The Functional Role and Regulatory Mechanism of FTO m6A RNA Demethylase in Human Uterine Leiomyosarcoma

by Selleckchem | Oct 08 2023

Uterine leiomyosarcoma (uLMS) is the most frequent subtype of uterine sarcoma that presents a poor prognosis and high rates of recurrence and metastasis. The origin and molecular mechanism underlying and driving its clinical and biological behavior remain largely unknown. Recently, we and others have revealed the role of microRNAs, DNA methylation, and histone modifications in contributing to the pathogenesis of uLMS. However, the connection between reversible m6A RNA methylation and uLMS pathogenesis remains unclear. In this study, we assessed the role and mechanism of FTO m6A RNA demethylase in the pathogenesis of uLMS. Immunohistochemistry analysis revealed that the levels of RNA demethylases FTO and ALKBH5 were aberrantly upregulated in uLMS tissues compared to adjacent myometrium with a significant change by histochemical scoring assessment (p < 0.01). Furthermore, the inhibition of FTO demethylase with its small, potent inhibitor (Dac51) significantly decreased the uLMS proliferation dose-dependently via cell cycle arrest. Notably, RNA-seq analysis revealed that the inhibition of FTO with Dac51 exhibited a significant decrease in cell-cycle-related genes, including several CDK members, and a significant increase in the expression of CDKN1A, which correlated with a Dac51-exerted inhibitory effect on cell proliferation. Moreover, Dac51 treatment allowed the rewiring of several critical pathways, including TNFα signaling, KRAS signaling, inflammation response, G2M checkpoint, and C-Myc signaling, among others, leading to the suppression of the uLMS phenotype. Moreover, transcription factor (TF) analyses suggested that epitranscriptional alterations by Dac51 may alter the cell cycle-related gene expression via TF-driven pathways and epigenetic networks in uLMS cells. This intersection of RNA methylation and other epigenetic controls and pathways provides a framework to better understand uterine diseases, particularly uLMS pathogenesis with a dysregulation of RNA methylation machinery. Therefore, targeting the vulnerable epitranscriptome may provide an additional regulatory layer for a promising and novel strategy for treating patients with this aggressive uterine cancer.

Comments:

The study you mentioned focuses on investigating the role and mechanism of FTO m6A RNA demethylase in the pathogenesis of uterine leiomyosarcoma (uLMS), which is a subtype of uterine sarcoma associated with poor prognosis, high recurrence rates, and metastasis.

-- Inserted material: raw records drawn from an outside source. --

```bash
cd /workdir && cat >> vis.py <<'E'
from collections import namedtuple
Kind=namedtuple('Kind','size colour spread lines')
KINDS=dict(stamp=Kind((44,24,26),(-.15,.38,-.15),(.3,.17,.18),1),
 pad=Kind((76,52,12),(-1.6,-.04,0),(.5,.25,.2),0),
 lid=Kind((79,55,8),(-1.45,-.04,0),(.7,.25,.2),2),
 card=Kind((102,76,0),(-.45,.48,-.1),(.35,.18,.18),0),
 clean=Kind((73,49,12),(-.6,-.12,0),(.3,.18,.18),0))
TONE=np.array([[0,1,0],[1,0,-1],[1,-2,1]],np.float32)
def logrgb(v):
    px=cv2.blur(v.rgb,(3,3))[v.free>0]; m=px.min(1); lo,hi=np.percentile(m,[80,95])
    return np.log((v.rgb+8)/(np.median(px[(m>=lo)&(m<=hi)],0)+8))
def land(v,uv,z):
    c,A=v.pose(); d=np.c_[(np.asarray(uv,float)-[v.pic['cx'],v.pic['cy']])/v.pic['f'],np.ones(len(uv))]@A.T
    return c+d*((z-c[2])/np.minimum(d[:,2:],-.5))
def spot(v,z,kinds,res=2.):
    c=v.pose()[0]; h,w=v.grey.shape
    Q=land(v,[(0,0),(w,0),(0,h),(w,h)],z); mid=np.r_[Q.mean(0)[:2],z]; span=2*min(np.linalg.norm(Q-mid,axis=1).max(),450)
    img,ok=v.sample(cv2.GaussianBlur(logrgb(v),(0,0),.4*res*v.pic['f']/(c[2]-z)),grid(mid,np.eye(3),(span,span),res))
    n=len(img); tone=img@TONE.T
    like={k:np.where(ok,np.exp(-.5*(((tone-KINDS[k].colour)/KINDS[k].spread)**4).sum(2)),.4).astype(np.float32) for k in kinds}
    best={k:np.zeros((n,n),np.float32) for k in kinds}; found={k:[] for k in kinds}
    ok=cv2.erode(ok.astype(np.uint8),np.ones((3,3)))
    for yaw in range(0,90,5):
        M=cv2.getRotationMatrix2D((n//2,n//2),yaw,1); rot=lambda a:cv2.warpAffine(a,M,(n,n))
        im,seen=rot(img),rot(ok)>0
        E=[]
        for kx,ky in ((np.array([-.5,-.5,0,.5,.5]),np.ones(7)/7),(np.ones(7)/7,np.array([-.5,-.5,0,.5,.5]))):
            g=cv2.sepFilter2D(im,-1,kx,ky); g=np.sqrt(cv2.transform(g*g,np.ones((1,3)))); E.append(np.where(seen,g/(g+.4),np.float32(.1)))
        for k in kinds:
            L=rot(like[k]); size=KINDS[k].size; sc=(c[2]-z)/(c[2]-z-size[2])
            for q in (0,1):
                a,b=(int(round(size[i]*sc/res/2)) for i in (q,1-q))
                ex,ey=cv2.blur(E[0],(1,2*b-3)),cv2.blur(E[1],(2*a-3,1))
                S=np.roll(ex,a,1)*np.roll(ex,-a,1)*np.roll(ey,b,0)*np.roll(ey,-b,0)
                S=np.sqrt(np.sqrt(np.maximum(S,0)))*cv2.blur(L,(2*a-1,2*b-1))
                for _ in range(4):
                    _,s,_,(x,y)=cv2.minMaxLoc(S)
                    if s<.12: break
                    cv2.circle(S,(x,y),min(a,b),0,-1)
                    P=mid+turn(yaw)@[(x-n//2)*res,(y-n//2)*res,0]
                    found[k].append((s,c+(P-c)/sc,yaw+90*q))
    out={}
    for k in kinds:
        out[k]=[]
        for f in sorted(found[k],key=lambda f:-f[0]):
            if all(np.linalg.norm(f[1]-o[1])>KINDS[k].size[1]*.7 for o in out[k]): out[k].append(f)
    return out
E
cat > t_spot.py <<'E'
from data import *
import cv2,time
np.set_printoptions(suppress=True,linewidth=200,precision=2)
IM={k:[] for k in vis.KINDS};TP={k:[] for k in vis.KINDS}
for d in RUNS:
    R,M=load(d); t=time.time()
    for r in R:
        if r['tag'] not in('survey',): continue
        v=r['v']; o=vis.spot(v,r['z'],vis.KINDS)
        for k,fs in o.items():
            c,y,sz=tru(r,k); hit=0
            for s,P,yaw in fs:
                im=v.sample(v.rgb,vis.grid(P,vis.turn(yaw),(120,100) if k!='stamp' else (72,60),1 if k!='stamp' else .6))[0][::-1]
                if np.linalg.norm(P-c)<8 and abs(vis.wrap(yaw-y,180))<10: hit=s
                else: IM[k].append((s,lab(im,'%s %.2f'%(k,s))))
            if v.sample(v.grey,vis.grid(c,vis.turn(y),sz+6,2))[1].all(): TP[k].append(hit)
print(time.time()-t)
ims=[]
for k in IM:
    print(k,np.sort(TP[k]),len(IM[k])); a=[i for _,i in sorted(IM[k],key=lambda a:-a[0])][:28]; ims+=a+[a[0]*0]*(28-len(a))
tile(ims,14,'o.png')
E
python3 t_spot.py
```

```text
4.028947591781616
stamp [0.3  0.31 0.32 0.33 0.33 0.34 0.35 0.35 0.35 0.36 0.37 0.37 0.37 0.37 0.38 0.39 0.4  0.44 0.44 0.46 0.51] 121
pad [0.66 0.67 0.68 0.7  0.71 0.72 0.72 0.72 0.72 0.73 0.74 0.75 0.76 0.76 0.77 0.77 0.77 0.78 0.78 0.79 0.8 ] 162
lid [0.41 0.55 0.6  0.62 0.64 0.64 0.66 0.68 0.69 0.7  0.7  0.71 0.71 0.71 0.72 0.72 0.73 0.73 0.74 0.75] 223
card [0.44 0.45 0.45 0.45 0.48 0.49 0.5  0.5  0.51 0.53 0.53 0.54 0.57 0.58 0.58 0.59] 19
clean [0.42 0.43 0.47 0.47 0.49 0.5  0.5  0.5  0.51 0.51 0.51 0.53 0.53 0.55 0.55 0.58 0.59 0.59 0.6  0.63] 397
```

The researchers performed immunohistochemistry analysis and found that the levels of RNA demethylases FTO and ALKBH5 were abnormally upregulated in uLMS tissues compared to the adjacent myometrium. This suggests that dysregulation of m6A RNA methylation might play a role in uLMS development. The significance of these findings was determined using histochemical scoring assessment.

To further investigate the impact of FTO demethylase on uLMS, the researchers utilized a small, potent inhibitor called Dac51 to inhibit FTO activity. They found that inhibiting FTO with Dac51 resulted in a dose-dependent decrease in uLMS cell proliferation by inducing cell cycle arrest. RNA-seq analysis revealed that FTO inhibition led to a significant decrease in the expression of cell-cycle-related genes, including several CDK members, and an increase in the expression of CDKN1A, which is known to inhibit cell proliferation.

Furthermore, the researchers observed that Dac51 treatment caused the rewiring of several critical pathways involved in uLMS, such as TNFα signaling, KRAS signaling, inflammation response, G2M checkpoint, and C-Myc signaling. These pathway alterations contributed to the suppression of the uLMS phenotype.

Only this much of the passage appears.